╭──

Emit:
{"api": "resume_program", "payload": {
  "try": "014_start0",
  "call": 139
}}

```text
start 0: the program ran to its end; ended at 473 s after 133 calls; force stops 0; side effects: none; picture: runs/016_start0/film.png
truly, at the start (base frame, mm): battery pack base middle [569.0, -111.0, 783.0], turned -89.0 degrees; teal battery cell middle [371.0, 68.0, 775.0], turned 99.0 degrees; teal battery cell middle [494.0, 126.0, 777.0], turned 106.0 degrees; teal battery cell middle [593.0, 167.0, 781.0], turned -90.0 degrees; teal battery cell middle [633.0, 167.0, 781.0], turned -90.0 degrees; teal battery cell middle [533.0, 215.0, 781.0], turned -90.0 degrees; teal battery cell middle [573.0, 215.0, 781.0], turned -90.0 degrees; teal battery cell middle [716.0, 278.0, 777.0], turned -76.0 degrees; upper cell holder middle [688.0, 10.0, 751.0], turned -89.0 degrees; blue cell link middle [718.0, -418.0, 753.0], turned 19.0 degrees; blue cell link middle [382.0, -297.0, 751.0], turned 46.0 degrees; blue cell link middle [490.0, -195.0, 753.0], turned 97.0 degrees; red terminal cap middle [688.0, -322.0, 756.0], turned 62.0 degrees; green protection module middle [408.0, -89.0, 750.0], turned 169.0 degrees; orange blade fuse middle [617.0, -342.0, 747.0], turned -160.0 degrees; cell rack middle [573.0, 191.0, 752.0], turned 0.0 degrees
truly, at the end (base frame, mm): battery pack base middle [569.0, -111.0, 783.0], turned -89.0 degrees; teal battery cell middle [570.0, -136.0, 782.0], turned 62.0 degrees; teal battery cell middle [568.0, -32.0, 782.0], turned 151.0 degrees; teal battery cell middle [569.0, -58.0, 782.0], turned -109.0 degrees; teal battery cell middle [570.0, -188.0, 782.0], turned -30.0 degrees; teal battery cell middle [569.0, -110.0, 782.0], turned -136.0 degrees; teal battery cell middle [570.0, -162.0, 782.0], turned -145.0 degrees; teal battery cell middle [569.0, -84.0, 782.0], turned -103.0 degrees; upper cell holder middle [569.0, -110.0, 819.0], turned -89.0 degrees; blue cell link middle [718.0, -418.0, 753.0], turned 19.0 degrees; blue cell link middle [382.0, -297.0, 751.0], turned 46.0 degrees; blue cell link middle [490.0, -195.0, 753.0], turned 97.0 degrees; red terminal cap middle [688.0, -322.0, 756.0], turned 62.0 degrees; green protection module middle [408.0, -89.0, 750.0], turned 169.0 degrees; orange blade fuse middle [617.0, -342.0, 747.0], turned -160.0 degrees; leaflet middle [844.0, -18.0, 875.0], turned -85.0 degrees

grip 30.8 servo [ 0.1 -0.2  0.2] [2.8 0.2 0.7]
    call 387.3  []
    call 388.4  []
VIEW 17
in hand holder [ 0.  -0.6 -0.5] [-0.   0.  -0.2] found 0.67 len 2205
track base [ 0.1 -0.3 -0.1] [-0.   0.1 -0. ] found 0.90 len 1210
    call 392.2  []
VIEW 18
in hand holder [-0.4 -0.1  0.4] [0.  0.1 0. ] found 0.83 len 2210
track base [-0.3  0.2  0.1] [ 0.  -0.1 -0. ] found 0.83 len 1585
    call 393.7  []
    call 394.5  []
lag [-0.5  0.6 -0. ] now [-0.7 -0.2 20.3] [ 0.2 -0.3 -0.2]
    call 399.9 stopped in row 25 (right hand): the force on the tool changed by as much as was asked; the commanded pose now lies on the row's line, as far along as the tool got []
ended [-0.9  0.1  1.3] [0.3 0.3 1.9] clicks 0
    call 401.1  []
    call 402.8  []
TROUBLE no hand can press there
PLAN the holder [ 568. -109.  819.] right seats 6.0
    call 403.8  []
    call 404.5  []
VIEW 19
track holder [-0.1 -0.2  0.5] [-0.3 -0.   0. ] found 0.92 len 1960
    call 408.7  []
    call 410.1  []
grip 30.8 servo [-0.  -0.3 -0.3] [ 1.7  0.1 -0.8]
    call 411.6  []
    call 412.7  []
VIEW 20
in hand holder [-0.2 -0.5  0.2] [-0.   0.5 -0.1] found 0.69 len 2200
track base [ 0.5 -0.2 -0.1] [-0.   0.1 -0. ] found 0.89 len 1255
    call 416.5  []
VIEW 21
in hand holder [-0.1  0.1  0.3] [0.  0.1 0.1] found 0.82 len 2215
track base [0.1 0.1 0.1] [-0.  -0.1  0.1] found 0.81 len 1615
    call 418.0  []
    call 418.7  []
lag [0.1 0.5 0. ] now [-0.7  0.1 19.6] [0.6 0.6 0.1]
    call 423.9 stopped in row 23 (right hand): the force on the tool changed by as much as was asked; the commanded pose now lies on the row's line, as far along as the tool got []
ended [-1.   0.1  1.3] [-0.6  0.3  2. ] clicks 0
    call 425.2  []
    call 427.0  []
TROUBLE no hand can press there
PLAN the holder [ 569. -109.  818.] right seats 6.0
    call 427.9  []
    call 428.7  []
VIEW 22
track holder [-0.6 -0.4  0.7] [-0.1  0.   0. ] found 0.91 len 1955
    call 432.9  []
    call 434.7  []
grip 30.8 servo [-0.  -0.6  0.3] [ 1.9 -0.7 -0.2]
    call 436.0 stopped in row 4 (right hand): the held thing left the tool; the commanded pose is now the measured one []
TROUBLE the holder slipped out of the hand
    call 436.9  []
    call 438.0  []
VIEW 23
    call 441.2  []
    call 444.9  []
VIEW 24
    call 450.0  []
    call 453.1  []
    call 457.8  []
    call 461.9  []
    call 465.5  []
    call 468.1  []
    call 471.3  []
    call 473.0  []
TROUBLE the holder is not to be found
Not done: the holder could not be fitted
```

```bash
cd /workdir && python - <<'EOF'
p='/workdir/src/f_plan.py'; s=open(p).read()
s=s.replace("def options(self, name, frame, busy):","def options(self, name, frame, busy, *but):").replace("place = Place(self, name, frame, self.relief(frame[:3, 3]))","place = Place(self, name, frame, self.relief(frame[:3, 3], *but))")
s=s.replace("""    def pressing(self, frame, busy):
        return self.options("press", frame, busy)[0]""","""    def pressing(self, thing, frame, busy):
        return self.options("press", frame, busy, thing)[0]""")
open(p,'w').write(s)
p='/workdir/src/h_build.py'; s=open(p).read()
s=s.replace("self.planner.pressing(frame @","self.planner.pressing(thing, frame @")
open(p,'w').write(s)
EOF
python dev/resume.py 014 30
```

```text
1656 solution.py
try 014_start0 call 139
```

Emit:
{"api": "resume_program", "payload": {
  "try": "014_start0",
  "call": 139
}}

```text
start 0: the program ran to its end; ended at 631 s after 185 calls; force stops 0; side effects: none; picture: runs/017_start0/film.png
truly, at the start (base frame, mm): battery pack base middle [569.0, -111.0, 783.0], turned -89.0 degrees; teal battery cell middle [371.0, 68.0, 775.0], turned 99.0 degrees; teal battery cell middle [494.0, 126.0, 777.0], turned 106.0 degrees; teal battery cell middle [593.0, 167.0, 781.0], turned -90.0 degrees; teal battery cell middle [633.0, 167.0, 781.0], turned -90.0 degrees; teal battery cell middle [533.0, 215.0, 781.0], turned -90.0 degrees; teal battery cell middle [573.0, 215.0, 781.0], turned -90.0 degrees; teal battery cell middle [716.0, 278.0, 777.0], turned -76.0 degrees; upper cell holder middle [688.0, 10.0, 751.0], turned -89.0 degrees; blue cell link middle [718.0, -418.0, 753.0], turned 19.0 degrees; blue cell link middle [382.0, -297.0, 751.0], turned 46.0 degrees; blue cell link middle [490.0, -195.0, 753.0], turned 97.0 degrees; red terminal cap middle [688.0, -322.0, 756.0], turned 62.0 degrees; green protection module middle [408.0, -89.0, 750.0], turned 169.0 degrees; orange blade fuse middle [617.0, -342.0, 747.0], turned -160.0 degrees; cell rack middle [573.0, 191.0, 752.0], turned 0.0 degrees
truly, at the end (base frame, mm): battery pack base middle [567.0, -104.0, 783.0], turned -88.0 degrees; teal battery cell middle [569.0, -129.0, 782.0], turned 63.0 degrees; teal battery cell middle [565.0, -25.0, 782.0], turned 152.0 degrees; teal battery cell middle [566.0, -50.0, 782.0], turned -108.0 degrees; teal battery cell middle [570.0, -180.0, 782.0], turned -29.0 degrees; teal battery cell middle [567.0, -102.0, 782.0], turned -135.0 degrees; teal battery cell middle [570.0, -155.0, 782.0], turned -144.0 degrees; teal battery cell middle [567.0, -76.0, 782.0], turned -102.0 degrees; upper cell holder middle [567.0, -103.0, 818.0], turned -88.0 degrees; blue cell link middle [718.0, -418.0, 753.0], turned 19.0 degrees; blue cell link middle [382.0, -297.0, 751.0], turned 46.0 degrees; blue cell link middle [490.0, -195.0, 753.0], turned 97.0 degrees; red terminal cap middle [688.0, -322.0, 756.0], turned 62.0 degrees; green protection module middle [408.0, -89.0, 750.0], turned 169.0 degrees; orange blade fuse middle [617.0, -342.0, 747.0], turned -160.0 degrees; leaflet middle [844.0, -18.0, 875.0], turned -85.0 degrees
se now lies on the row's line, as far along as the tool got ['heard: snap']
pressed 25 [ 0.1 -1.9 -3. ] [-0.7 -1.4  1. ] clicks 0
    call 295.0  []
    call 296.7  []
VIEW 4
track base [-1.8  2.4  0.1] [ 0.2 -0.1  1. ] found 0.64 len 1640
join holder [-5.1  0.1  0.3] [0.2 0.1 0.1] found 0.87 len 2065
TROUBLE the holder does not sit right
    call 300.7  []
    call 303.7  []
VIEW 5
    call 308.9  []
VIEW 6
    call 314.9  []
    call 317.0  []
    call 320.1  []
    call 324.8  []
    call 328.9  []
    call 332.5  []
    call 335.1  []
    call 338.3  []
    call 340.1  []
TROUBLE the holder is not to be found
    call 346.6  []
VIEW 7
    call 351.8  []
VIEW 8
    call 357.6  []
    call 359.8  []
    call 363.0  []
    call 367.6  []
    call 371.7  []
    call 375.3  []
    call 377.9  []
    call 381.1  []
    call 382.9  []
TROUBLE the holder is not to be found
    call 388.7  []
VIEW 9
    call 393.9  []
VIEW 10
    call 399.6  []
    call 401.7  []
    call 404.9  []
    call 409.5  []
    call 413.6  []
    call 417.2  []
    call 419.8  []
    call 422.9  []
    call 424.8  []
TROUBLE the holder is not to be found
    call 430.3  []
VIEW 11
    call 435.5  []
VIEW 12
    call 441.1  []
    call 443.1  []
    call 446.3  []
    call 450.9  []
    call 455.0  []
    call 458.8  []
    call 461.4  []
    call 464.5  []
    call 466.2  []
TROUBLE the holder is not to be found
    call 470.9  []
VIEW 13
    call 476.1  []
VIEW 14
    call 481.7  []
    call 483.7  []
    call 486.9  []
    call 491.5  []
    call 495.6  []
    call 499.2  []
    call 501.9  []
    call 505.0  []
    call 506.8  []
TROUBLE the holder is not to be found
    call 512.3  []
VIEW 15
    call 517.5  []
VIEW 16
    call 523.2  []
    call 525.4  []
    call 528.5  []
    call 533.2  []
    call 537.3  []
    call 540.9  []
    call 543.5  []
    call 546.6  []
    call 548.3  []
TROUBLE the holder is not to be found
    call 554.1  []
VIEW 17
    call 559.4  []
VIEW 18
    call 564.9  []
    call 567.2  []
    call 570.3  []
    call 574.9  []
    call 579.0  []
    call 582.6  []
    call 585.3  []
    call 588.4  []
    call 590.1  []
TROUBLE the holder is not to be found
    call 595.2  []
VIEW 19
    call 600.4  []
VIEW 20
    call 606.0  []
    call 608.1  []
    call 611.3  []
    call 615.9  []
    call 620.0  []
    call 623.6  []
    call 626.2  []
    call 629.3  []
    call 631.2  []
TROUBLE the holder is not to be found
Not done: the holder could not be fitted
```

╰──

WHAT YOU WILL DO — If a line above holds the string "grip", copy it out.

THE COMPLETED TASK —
grip 30.8 servo [ 0.1 -0.2  0.2] [2.8 0.2 0.7]
grip 30.8 servo [-0.  -0.3 -0.3] [ 1.7  0.1 -0.8]
grip 30.8 servo [-0.  -0.6  0.3] [ 1.9 -0.7 -0.2]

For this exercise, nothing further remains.